Sexual behavior and risk among adolescents in lesbian mom families

by on November 17, 2010  •  In Culture, Family law, Social science

A new study based on a unique longitudinal study of lesbian mothers compares the 17-year-old children of lesbian parents to a national sample of adolescents as to sexual orientation, sexual behavior and risk of abuse. The study found a complete absence of sexual or other physical abuse.
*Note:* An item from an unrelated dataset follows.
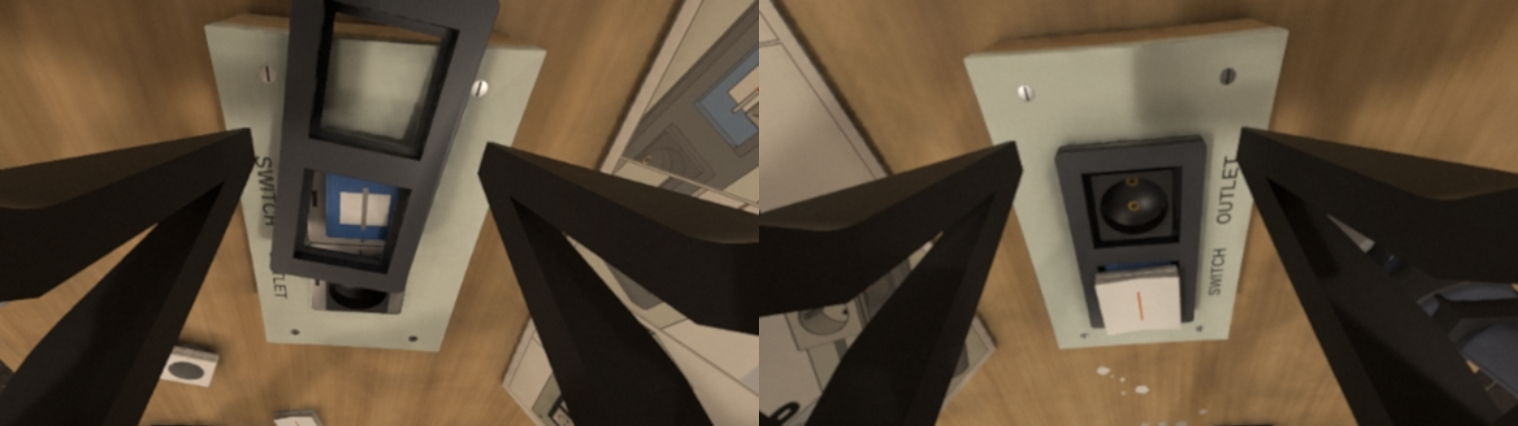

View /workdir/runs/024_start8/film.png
The authors also found a mixture of similarities and differences in sexual behaviors and self-identified orientation:

  • The teens in the study were significantly older than the national sample at the time of first heterosexual activity;
  • The daughters in the study were significantly more likely to have had same-sex activity than the national sample of girls; and
  • There was no difference between the boys in the two groups with regard to having engaged in same-sex behavior.

As to self-identification (for which there were no comparable data), 20% of the girls and 2.7% of the boys identified as predominantly to exclusively bisexual; none of the girls and 5.4% of the boys identified as predominantly to exclusively homosexual.

The results come from an a computer survey of 78 teenagers (39 girls and 39 boys) in lesbian families who have been part of Dr. Nanette Gartrell's National Longitudinal Lesbian Family Study since birth. The online nature of the questionnaire allowed them to answer outside the presence of their parents. The families are not representative by SES level, race or geography, but the NLLFS is by far the longest continuing study of the same cohort of gay families. 

The study is published online in Archives of Sexual Behavior, a peer-reviewed academic journal.